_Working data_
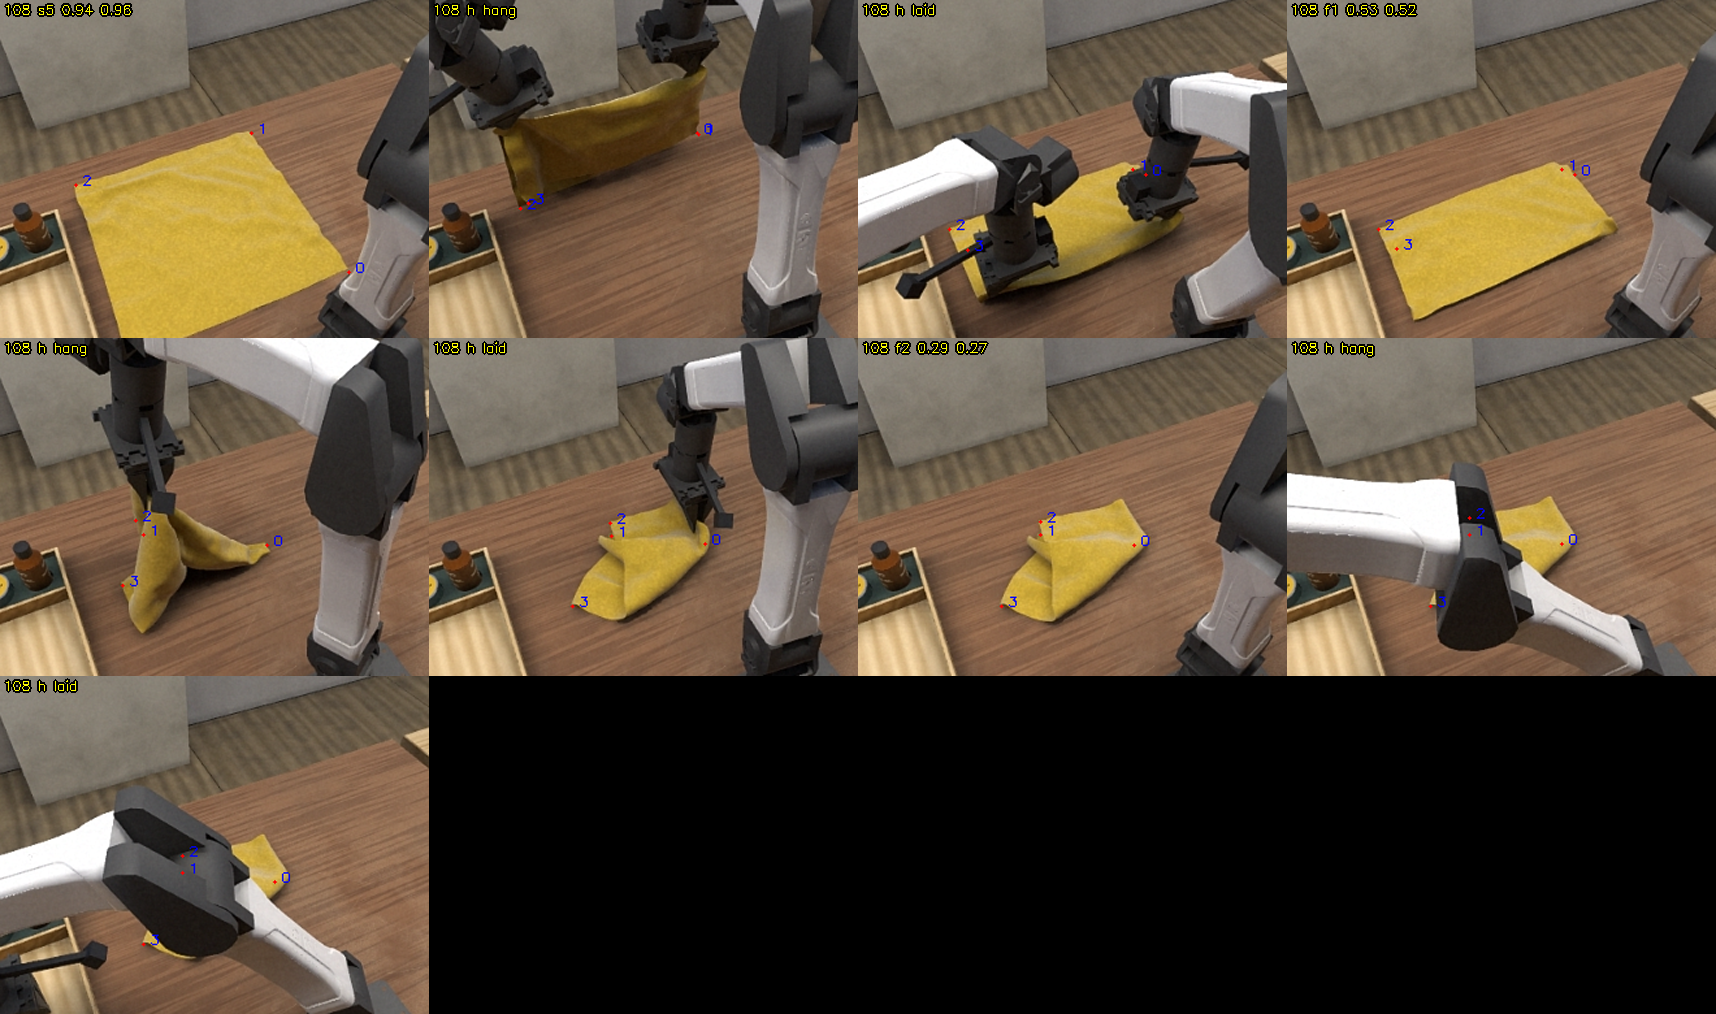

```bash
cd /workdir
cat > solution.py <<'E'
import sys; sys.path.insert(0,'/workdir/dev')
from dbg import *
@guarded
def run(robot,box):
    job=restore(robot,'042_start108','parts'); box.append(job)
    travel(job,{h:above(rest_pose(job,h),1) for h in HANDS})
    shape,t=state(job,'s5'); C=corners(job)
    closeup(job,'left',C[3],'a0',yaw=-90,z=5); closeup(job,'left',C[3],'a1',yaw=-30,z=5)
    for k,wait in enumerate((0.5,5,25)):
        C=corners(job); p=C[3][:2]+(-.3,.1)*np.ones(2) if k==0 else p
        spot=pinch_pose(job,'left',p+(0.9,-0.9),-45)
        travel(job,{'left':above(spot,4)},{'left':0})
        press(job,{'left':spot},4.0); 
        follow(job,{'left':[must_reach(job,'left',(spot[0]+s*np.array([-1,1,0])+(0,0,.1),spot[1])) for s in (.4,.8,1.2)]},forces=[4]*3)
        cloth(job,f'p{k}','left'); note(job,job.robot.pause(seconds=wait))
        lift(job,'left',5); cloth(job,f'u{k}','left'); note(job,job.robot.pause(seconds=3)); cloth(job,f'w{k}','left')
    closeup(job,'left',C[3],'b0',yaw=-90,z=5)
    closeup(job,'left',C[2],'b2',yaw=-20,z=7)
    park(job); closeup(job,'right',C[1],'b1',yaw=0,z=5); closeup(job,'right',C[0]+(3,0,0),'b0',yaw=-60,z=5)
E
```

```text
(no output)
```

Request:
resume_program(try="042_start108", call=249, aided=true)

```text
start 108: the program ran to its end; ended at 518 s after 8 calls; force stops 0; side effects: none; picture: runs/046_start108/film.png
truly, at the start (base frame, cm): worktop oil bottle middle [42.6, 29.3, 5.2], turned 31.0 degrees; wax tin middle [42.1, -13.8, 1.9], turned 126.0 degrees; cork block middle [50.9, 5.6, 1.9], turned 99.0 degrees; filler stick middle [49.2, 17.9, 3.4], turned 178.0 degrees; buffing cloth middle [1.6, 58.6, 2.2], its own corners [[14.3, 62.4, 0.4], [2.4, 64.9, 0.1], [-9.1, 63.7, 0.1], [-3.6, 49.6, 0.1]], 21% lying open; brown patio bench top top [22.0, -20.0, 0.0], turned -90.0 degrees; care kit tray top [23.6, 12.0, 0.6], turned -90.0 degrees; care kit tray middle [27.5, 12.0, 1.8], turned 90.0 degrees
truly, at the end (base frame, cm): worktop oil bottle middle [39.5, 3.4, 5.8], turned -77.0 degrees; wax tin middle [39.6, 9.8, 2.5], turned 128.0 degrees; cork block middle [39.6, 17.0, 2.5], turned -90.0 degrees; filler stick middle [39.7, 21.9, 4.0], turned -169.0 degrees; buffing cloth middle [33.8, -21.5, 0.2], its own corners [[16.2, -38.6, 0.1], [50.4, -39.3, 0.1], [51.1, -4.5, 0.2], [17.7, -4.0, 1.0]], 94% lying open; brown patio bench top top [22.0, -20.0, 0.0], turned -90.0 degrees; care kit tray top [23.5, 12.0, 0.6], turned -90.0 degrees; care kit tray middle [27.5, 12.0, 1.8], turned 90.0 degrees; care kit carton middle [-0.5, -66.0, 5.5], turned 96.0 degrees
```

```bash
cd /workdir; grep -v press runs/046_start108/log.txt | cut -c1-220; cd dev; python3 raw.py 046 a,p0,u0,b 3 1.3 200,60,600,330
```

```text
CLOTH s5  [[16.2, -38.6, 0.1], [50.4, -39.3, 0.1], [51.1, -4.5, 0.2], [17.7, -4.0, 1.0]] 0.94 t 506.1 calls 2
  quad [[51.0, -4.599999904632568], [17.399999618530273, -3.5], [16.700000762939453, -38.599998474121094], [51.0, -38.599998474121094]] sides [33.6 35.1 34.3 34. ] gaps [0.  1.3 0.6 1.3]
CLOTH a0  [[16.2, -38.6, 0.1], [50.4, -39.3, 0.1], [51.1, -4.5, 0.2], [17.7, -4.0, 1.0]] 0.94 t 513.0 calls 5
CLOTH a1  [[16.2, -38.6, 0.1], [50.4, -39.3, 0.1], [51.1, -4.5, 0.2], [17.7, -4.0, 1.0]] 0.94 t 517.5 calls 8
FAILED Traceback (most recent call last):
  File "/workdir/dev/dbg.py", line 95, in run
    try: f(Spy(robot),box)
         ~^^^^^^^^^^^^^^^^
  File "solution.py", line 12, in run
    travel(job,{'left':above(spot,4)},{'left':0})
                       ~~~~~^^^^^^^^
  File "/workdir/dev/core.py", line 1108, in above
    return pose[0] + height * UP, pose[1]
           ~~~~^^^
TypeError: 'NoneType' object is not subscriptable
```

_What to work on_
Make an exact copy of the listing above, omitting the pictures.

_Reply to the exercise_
```bash
cd /workdir
cat > solution.py <<'E'
import sys; sys.path.insert(0,'/workdir/dev')
from dbg import *
@guarded
def run(robot,box):
    job=restore(robot,'042_start108','parts'); box.append(job)
    travel(job,{h:above(rest_pose(job,h),1) for h in HANDS})
    shape,t=state(job,'s5'); C=corners(job)
    closeup(job,'left',C[3],'a0',yaw=-90,z=5); closeup(job,'left',C[3],'a1',yaw=-30,z=5)
    for k,wait in enumerate((0.5,5,25)):
        C=corners(job); p=C[3][:2]+(-.3,.1)*np.ones(2) if k==0 else p
        spot=pinch_pose(job,'left',p+(0.9,-0.9),-45)
        travel(job,{'left':above(spot,4)},{'left':0})
        press(job,{'left':spot},4.0); 
        follow(job,{'left':[must_reach(job,'left',(spot[0]+s*np.array([-1,1,0])+(0,0,.1),spot[1])) for s in (.4,.8,1.2)]},forces=[4]*3)
        cloth(job,f'p{k}','left'); note(job,job.robot.pause(seconds=wait))
        lift(job,'left',5); cloth(job,f'u{k}','left'); note(job,job.robot.pause(seconds=3)); cloth(job,f'w{k}','left')
    closeup(job,'left',C[3],'b0',yaw=-90,z=5)
    closeup(job,'left',C[2],'b2',yaw=-20,z=7)
    park(job); closeup(job,'right',C[1],'b1',yaw=0,z=5); closeup(job,'right',C[0]+(3,0,0),'b0',yaw=-60,z=5)
E
```

```text
(no output)
```

Request:
resume_program(try="042_start108", call=249, aided=true)

```text
start 108: the program ran to its end; ended at 518 s after 8 calls; force stops 0; side effects: none; picture: runs/046_start108/film.png
truly, at the start (base frame, cm): worktop oil bottle middle [42.6, 29.3, 5.2], turned 31.0 degrees; wax tin middle [42.1, -13.8, 1.9], turned 126.0 degrees; cork block middle [50.9, 5.6, 1.9], turned 99.0 degrees; filler stick middle [49.2, 17.9, 3.4], turned 178.0 degrees; buffing cloth middle [1.6, 58.6, 2.2], its own corners [[14.3, 62.4, 0.4], [2.4, 64.9, 0.1], [-9.1, 63.7, 0.1], [-3.6, 49.6, 0.1]], 21% lying open; brown patio bench top top [22.0, -20.0, 0.0], turned -90.0 degrees; care kit tray top [23.6, 12.0, 0.6], turned -90.0 degrees; care kit tray middle [27.5, 12.0, 1.8], turned 90.0 degrees
truly, at the end (base frame, cm): worktop oil bottle middle [39.5, 3.4, 5.8], turned -77.0 degrees; wax tin middle [39.6, 9.8, 2.5], turned 128.0 degrees; cork block middle [39.6, 17.0, 2.5], turned -90.0 degrees; filler stick middle [39.7, 21.9, 4.0], turned -169.0 degrees; buffing cloth middle [33.8, -21.5, 0.2], its own corners [[16.2, -38.6, 0.1], [50.4, -39.3, 0.1], [51.1, -4.5, 0.2], [17.7, -4.0, 1.0]], 94% lying open; brown patio bench top top [22.0, -20.0, 0.0], turned -90.0 degrees; care kit tray top [23.5, 12.0, 0.6], turned -90.0 degrees; care kit tray middle [27.5, 12.0, 1.8], turned 90.0 degrees; care kit carton middle [-0.5, -66.0, 5.5], turned 96.0 degrees
```

```bash
cd /workdir; grep -v press runs/046_start108/log.txt | cut -c1-220; cd dev; python3 raw.py 046 a,p0,u0,b 3 1.3 200,60,600,330
```

```text
CLOTH s5  [[16.2, -38.6, 0.1], [50.4, -39.3, 0.1], [51.1, -4.5, 0.2], [17.7, -4.0, 1.0]] 0.94 t 506.1 calls 2
  quad [[51.0, -4.599999904632568], [17.399999618530273, -3.5], [16.700000762939453, -38.599998474121094], [51.0, -38.599998474121094]] sides [33.6 35.1 34.3 34. ] gaps [0.  1.3 0.6 1.3]
CLOTH a0  [[16.2, -38.6, 0.1], [50.4, -39.3, 0.1], [51.1, -4.5, 0.2], [17.7, -4.0, 1.0]] 0.94 t 513.0 calls 5
CLOTH a1  [[16.2, -38.6, 0.1], [50.4, -39.3, 0.1], [51.1, -4.5, 0.2], [17.7, -4.0, 1.0]] 0.94 t 517.5 calls 8
FAILED Traceback (most recent call last):
  File "/workdir/dev/dbg.py", line 95, in run
    try: f(Spy(robot),box)
         ~^^^^^^^^^^^^^^^^
  File "solution.py", line 12, in run
    travel(job,{'left':above(spot,4)},{'left':0})
                       ~~~~~^^^^^^^^
  File "/workdir/dev/core.py", line 1108, in above
    return pose[0] + height * UP, pose[1]
           ~~~~^^^
TypeError: 'NoneType' object is not subscriptable
```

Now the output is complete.